No data was gathered as no colour change was observed during the incubation period. With this in mind, the identity of the BioBrick was investigated - it was at this stage we realised that the BioBrick only contained LacZα, not the full copy of LacZ we had originally thought. Armed with this new information we transformed the XL1-Blue E.coli strain and tested adding IPTG to the cultures in attempt 3.

Attempt 3

  • Cultures were grown at 0mM, 15mM and 30mM [KNO3]. Two parallel sets of cultures were set up, one in the presence of IPTG (set 1), one in the absence of IPTG (set 2). All cultures were grown in both Ampicillin and Tetracyclin together.

  • Table
table of betagal results

  • Graph
graph of betagal results

With these pleasing results we went on to attempt to create our PyeaR+LacZ(full) construct. Attempt 4 was made with the construct before we discovered the slight faults that had occurred during its preparation.

Attempt 4

  • Cultures of M182 cells plus the new construct were grown at 0mM, 15mM and 30mM [KNO3]. All cultures were grown in Ampicillin.

  • Table
table of betagal results

  • Graph
graph of betagal results

As is clearly shown by the graph, the results are now the complete opposite of our original observations - consistently high activity, with no correlation to the [KNO3]. On sequencing of the construct, the reason behind this is clear. The promoter sequence (PyeaR) doesn't appear in the construct! (see the page on design of the PyeaR+LacZ construct for more details). After this, we returned to the BBa_K216009 for the final two attempts at getting some worthwhile data.

Attempt 5

  • It was clear now that we needed to get some data that we could use, within a useful range of nitrate concentrations applicable to the conditions faced by agriColi whilst on the soil. To this end we decided to start attempting parallel assays in triplicate, across a much more focused range of concentrations.

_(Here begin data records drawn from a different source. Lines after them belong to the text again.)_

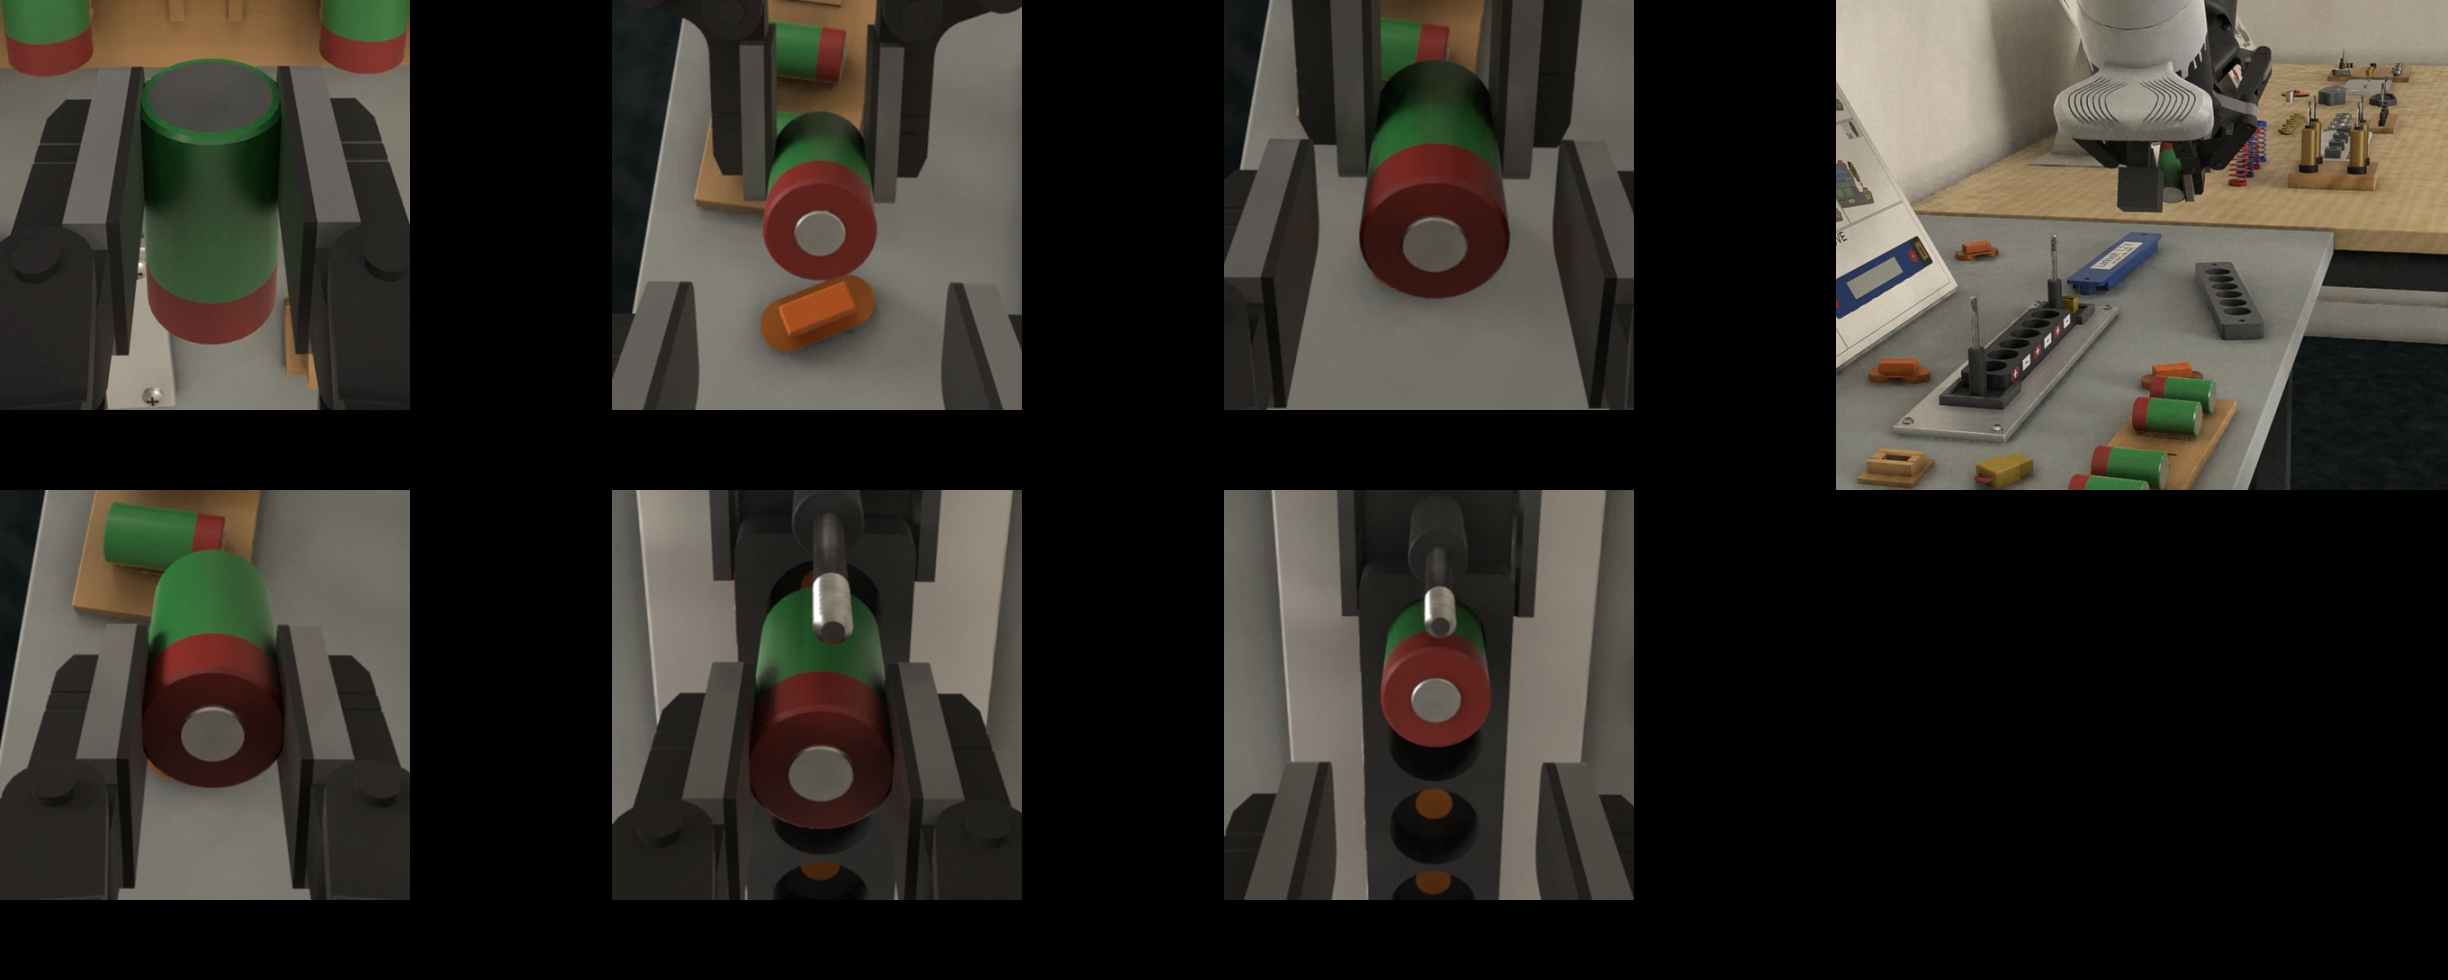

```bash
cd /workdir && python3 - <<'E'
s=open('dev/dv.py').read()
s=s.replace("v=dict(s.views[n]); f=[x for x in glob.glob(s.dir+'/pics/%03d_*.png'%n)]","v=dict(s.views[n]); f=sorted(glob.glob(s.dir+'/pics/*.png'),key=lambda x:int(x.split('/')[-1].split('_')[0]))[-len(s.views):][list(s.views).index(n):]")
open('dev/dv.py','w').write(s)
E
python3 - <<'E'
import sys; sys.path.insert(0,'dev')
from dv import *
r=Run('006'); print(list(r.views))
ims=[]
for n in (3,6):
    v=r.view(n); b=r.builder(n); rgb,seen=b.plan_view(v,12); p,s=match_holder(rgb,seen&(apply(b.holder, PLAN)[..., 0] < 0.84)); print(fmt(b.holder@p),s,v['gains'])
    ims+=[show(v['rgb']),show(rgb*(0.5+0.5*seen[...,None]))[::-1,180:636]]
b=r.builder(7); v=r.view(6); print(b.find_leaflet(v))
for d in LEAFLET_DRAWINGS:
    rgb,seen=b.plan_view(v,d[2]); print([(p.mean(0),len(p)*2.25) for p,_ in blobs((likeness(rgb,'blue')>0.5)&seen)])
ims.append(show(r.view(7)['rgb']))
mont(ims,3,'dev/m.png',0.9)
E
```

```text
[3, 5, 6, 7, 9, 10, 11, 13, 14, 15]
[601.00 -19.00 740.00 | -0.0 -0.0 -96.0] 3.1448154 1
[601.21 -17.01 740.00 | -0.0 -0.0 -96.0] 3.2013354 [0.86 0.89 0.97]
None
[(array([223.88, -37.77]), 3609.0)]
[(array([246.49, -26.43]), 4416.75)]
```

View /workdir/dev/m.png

  • Cultures of XL1-Blue cells plus the BBa_K216009 biobrick were grown in the at 0mM, 0.4mM, 0.8mM, 1.2mM, 1.6mM and 2.0mM [KNO3]. Three separate groups were assayed, and all cultures were grown in the presence of IPTG, Ampicillin and Tetracyclin.

  • Table
table of betagal attempt 5 results

  • Graph
graph of betagal attempt 5 results

  • As you can clearly see the results shown are somewhat erratic and no clear correlation is observed. This is due to a slip during the procedure where the cells were not properly vortexed to cause sufficient cell lysis and subsequent release of the β-galactosidase into the cell lysate. Attempt 6 would be the final β-galactosidase assay attempt.

Attempt 6 (Final)

  • The final attempt was set up in exactly the same way as the fifth attempt: Cultures of XL1-Blue cells plus the BBa_K216009 biobrick were grown in the at 0mM, 0.4mM, 0.8mM, 1.2mM, 1.6mM and 2.0mM [KNO3]. Three separate groups were assayed, and all cultures were grown in the presence of IPTG, Ampicillin and Tetracyclin.

  • Table
table of betagal attempt 6 results

  • Graph
graph of betagal attempt 6 results

  • We finally achieved reproducible data! With this under our belts, we decided to call it a day on the β-galactosidase assay side of the project.